From the foregoing discussions it may be reasonable to assume the existence of the Nāṭyaśāstra in the 2nd century A.C., though it must not be supposed that the work remained uninterfered with by interpolators of later ages. Such an interpolation may exist more or less in all the ancient texts. For example, Aristotle’s Poetics too, in its received text, has been suspected to have interpolated passages in it. There are indeed interpolated passages in the Nāṭyaśāstra and some of these have been pointed out[3] and a few more may by some chance be discovered afterwards.

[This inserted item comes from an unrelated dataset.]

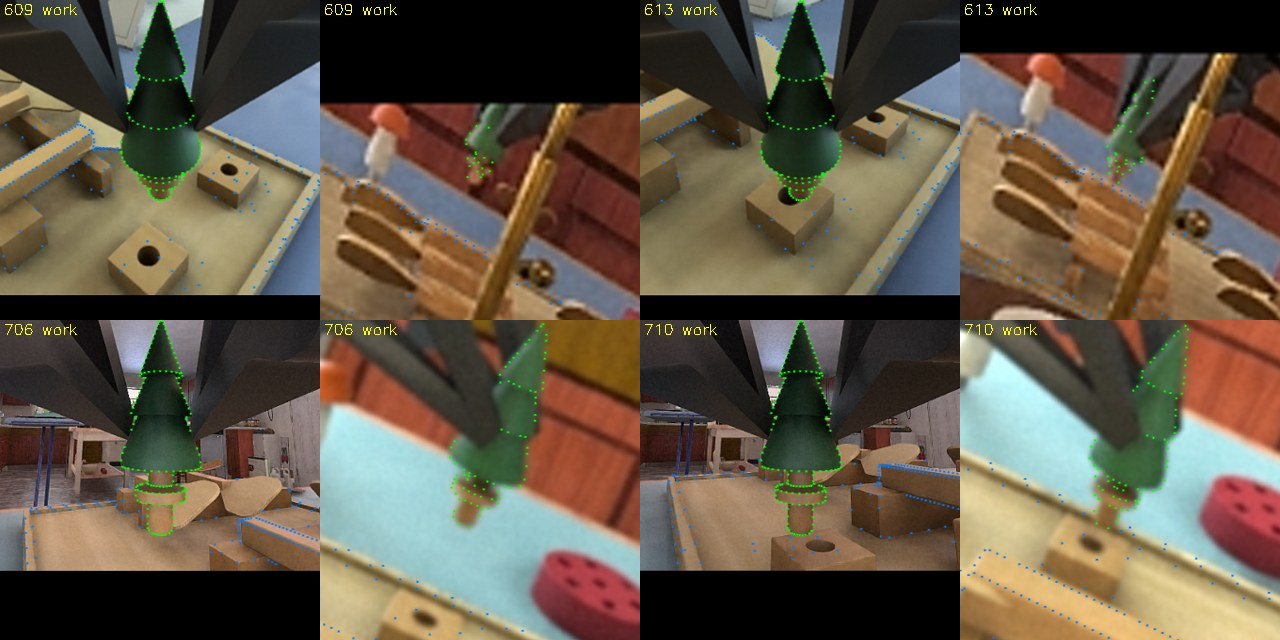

But this may not bring down the work as a whole to later times.

Footnotes and references:

[1]:

For a bibliography on the Date of the NŚ. see this paper p. 1.

[2]:

F. Hall in his Introduction (p. 12) to the Daśarūpa says: At all events, he (Bharata).would hardly have elaborated them (the rules) except as inductions, from actual compositions.

[3]:

See notes on XVIII.6, 48; XX.63. Besides these cases, the seventeen couplets after XV.101 and the five couplets after XVI.169 are spurious. For these do not give any important information regarding the art of the theatre or dramaturgy and may be merely scholastic additions. The passage on pravṛttis XIV.36-55 may also bo spurious.